Crush Sleeve Weak.....Fact or Fiction?
Http://www.4x4wire.com/toyota/tech/crush_sleeve Short Cuts
Author: Jay Kopycinski July 2001

In the early truck years, Toyota used a cast iron (solid) spacer between the front and rear pinion bearings in the axle third member. In later years, Toyota switched to using a mild steel crush sleeve that is collapsed during the pinion setup to adjust the pinion bearing preload. This was supposedly done to facilitate faster assembly line times without sacrificing longevity or reliability of the third member.  

A number of people have claimed that the crush sleeve style assembly is much weaker and prone to damage during any severe impact with a rock or other hard object. But.....I've yet to see any careful explanation as to the possible difference between a crush sleeve and solid spacer.

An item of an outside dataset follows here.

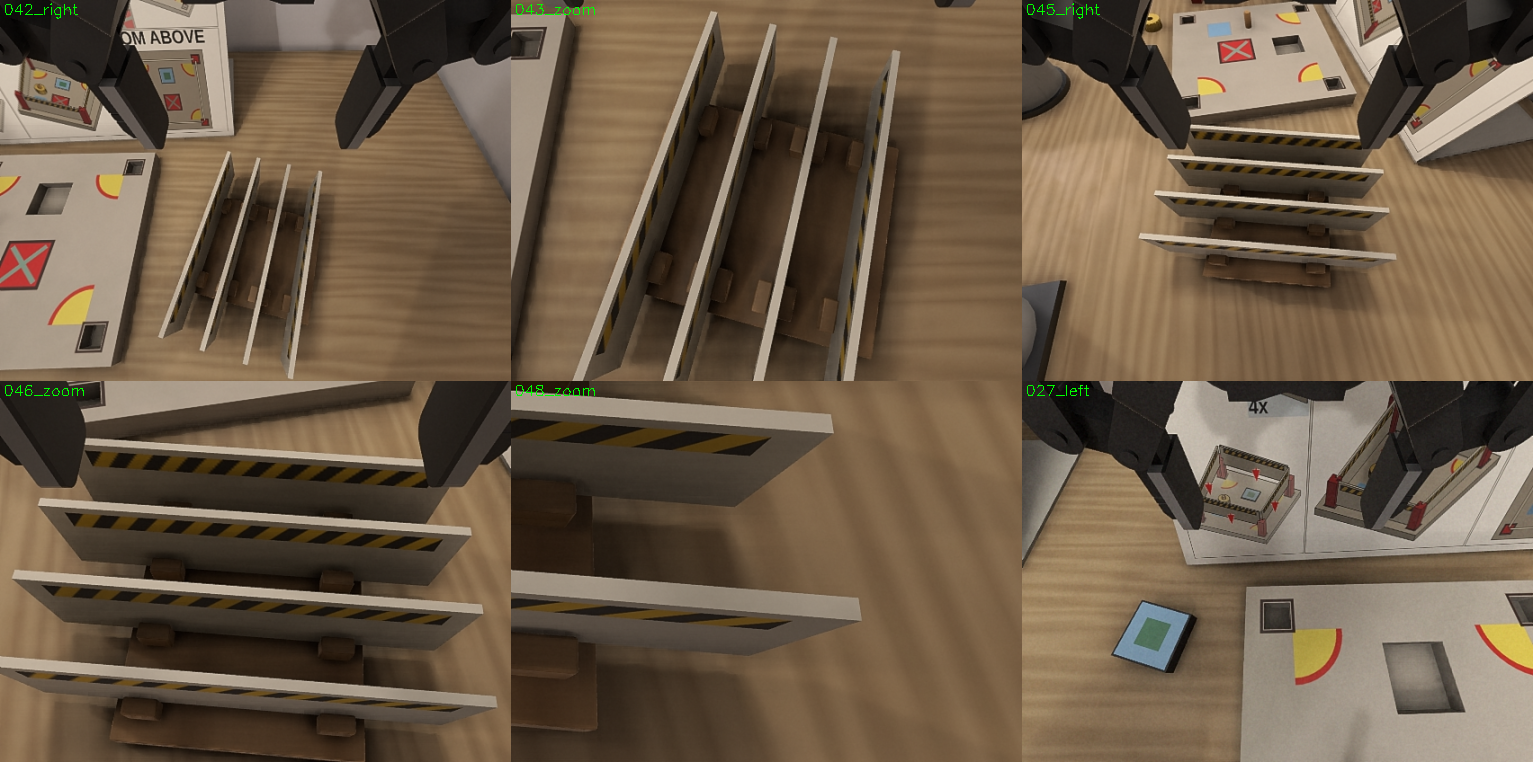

I have only heard observation and some loose speculation as to the vulnerability of the crush sleeve.  

Here I will look a little deeper into the differences and hopefully state some theories based on logic and reasonable mechanical intuition.  




Toyota Pinion Assembly

First, let's take a quick look at how a typical Toyota pinion assembly stacks up. The assembly consists of the pinion itself, pinion shim(s), rear tapered roller bearing and race, a crush sleeve or spacer, front roller bearing and race, driveshaft flange, flange washer and pinion nut. There is also a pinion seal and oil slinger washer, but these are not significant to our strength discussion here.  

For a more detailed look on how to assemble and setup Toyota gears check out:

Toyota Gear Swap Tech
 



Strength Discussion

If I have an assembly with the third member housing, races, bearings, flange nut, etc. all clamped together.....what does the crush sleeve do for the assembly after the preload has been set?  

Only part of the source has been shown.